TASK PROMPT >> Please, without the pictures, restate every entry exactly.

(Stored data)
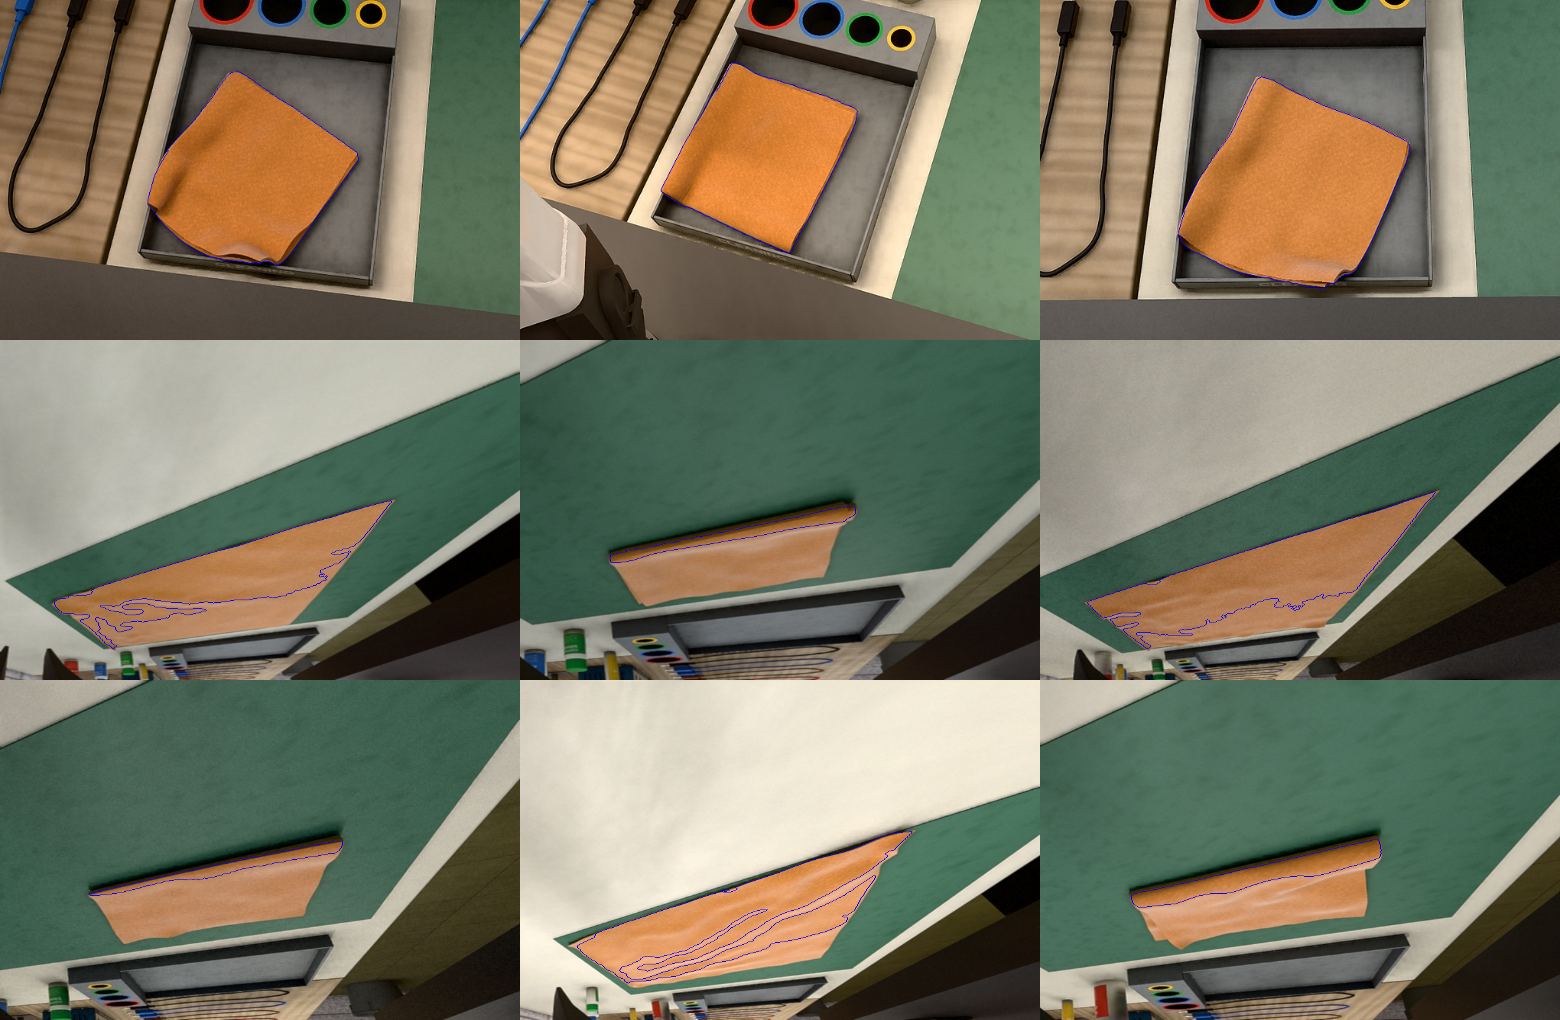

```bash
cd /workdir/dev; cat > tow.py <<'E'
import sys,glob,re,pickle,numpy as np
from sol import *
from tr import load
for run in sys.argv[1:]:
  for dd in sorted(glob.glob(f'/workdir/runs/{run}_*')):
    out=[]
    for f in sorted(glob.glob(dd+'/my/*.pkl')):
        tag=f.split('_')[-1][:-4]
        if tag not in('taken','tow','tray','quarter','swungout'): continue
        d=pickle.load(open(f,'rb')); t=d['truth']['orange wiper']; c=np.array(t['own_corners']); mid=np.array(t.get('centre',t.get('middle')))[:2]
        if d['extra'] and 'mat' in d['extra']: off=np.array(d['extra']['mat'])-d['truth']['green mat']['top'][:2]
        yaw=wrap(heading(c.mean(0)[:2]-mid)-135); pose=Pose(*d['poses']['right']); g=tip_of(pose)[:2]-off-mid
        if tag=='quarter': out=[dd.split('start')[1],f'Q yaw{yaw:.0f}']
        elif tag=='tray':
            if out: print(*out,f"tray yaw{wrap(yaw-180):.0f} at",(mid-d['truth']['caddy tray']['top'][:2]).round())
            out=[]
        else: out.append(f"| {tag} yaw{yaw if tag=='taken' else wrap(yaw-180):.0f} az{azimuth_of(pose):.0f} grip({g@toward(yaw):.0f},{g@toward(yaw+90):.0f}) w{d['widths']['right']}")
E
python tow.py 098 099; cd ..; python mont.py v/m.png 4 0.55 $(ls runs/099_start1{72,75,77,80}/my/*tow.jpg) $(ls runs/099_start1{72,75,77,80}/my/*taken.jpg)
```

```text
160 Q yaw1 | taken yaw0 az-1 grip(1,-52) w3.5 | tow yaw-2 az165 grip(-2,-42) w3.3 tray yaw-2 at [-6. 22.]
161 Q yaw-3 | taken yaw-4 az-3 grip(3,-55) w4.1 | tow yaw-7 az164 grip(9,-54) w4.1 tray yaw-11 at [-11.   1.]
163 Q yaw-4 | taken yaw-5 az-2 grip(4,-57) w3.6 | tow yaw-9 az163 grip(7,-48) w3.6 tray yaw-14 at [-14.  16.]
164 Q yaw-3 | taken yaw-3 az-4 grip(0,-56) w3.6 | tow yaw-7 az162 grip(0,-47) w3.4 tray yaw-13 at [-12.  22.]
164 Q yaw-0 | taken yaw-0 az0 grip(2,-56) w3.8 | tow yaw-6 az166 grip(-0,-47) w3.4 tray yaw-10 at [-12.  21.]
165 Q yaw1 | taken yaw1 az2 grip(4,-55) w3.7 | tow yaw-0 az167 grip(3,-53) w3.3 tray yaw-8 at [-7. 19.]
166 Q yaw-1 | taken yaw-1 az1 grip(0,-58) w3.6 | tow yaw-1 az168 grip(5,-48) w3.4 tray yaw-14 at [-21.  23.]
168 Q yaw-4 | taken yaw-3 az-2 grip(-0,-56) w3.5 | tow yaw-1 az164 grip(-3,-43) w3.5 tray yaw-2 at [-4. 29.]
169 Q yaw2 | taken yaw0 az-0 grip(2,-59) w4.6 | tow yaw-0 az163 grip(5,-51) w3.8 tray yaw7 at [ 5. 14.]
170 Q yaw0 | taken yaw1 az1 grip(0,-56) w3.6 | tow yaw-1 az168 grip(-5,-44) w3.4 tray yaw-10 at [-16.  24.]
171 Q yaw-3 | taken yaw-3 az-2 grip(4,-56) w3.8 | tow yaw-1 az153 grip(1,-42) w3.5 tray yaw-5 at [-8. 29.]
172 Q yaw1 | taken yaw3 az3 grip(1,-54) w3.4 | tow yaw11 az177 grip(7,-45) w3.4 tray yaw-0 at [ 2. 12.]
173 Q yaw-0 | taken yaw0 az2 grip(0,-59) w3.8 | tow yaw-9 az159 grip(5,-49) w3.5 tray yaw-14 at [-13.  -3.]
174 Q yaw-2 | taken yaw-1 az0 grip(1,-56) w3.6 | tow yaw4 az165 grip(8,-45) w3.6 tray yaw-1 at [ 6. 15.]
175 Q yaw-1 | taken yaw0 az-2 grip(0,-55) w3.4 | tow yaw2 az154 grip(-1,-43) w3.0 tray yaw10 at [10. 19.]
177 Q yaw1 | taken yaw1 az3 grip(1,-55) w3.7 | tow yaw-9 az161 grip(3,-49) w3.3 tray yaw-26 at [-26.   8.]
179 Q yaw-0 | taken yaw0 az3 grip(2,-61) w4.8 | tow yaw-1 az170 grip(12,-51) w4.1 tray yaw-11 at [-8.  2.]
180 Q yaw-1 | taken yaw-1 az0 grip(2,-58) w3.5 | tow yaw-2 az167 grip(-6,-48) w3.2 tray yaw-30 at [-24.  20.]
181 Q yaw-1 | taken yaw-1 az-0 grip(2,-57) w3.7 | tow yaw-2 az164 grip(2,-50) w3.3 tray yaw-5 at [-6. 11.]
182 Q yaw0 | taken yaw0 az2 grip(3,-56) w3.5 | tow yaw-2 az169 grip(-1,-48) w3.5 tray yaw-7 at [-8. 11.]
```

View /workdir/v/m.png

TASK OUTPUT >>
```bash
cd /workdir/dev; cat > tow.py <<'E'
import sys,glob,re,pickle,numpy as np
from sol import *
from tr import load
for run in sys.argv[1:]:
  for dd in sorted(glob.glob(f'/workdir/runs/{run}_*')):
    out=[]
    for f in sorted(glob.glob(dd+'/my/*.pkl')):
        tag=f.split('_')[-1][:-4]
        if tag not in('taken','tow','tray','quarter','swungout'): continue
        d=pickle.load(open(f,'rb')); t=d['truth']['orange wiper']; c=np.array(t['own_corners']); mid=np.array(t.get('centre',t.get('middle')))[:2]
        if d['extra'] and 'mat' in d['extra']: off=np.array(d['extra']['mat'])-d['truth']['green mat']['top'][:2]
        yaw=wrap(heading(c.mean(0)[:2]-mid)-135); pose=Pose(*d['poses']['right']); g=tip_of(pose)[:2]-off-mid
        if tag=='quarter': out=[dd.split('start')[1],f'Q yaw{yaw:.0f}']
        elif tag=='tray':
            if out: print(*out,f"tray yaw{wrap(yaw-180):.0f} at",(mid-d['truth']['caddy tray']['top'][:2]).round())
            out=[]
        else: out.append(f"| {tag} yaw{yaw if tag=='taken' else wrap(yaw-180):.0f} az{azimuth_of(pose):.0f} grip({g@toward(yaw):.0f},{g@toward(yaw+90):.0f}) w{d['widths']['right']}")
E
python tow.py 098 099; cd ..; python mont.py v/m.png 4 0.55 $(ls runs/099_start1{72,75,77,80}/my/*tow.jpg) $(ls runs/099_start1{72,75,77,80}/my/*taken.jpg)
```

```text
160 Q yaw1 | taken yaw0 az-1 grip(1,-52) w3.5 | tow yaw-2 az165 grip(-2,-42) w3.3 tray yaw-2 at [-6. 22.]
161 Q yaw-3 | taken yaw-4 az-3 grip(3,-55) w4.1 | tow yaw-7 az164 grip(9,-54) w4.1 tray yaw-11 at [-11.   1.]
163 Q yaw-4 | taken yaw-5 az-2 grip(4,-57) w3.6 | tow yaw-9 az163 grip(7,-48) w3.6 tray yaw-14 at [-14.  16.]
164 Q yaw-3 | taken yaw-3 az-4 grip(0,-56) w3.6 | tow yaw-7 az162 grip(0,-47) w3.4 tray yaw-13 at [-12.  22.]
164 Q yaw-0 | taken yaw-0 az0 grip(2,-56) w3.8 | tow yaw-6 az166 grip(-0,-47) w3.4 tray yaw-10 at [-12.  21.]
165 Q yaw1 | taken yaw1 az2 grip(4,-55) w3.7 | tow yaw-0 az167 grip(3,-53) w3.3 tray yaw-8 at [-7. 19.]
166 Q yaw-1 | taken yaw-1 az1 grip(0,-58) w3.6 | tow yaw-1 az168 grip(5,-48) w3.4 tray yaw-14 at [-21.  23.]
168 Q yaw-4 | taken yaw-3 az-2 grip(-0,-56) w3.5 | tow yaw-1 az164 grip(-3,-43) w3.5 tray yaw-2 at [-4. 29.]
169 Q yaw2 | taken yaw0 az-0 grip(2,-59) w4.6 | tow yaw-0 az163 grip(5,-51) w3.8 tray yaw7 at [ 5. 14.]
170 Q yaw0 | taken yaw1 az1 grip(0,-56) w3.6 | tow yaw-1 az168 grip(-5,-44) w3.4 tray yaw-10 at [-16.  24.]
171 Q yaw-3 | taken yaw-3 az-2 grip(4,-56) w3.8 | tow yaw-1 az153 grip(1,-42) w3.5 tray yaw-5 at [-8. 29.]
172 Q yaw1 | taken yaw3 az3 grip(1,-54) w3.4 | tow yaw11 az177 grip(7,-45) w3.4 tray yaw-0 at [ 2. 12.]
173 Q yaw-0 | taken yaw0 az2 grip(0,-59) w3.8 | tow yaw-9 az159 grip(5,-49) w3.5 tray yaw-14 at [-13.  -3.]
174 Q yaw-2 | taken yaw-1 az0 grip(1,-56) w3.6 | tow yaw4 az165 grip(8,-45) w3.6 tray yaw-1 at [ 6. 15.]
175 Q yaw-1 | taken yaw0 az-2 grip(0,-55) w3.4 | tow yaw2 az154 grip(-1,-43) w3.0 tray yaw10 at [10. 19.]
177 Q yaw1 | taken yaw1 az3 grip(1,-55) w3.7 | tow yaw-9 az161 grip(3,-49) w3.3 tray yaw-26 at [-26.   8.]
179 Q yaw-0 | taken yaw0 az3 grip(2,-61) w4.8 | tow yaw-1 az170 grip(12,-51) w4.1 tray yaw-11 at [-8.  2.]
180 Q yaw-1 | taken yaw-1 az0 grip(2,-58) w3.5 | tow yaw-2 az167 grip(-6,-48) w3.2 tray yaw-30 at [-24.  20.]
181 Q yaw-1 | taken yaw-1 az-0 grip(2,-57) w3.7 | tow yaw-2 az164 grip(2,-50) w3.3 tray yaw-5 at [-6. 11.]
182 Q yaw0 | taken yaw0 az2 grip(3,-56) w3.5 | tow yaw-2 az169 grip(-1,-48) w3.5 tray yaw-7 at [-8. 11.]
```

View /workdir/v/m.png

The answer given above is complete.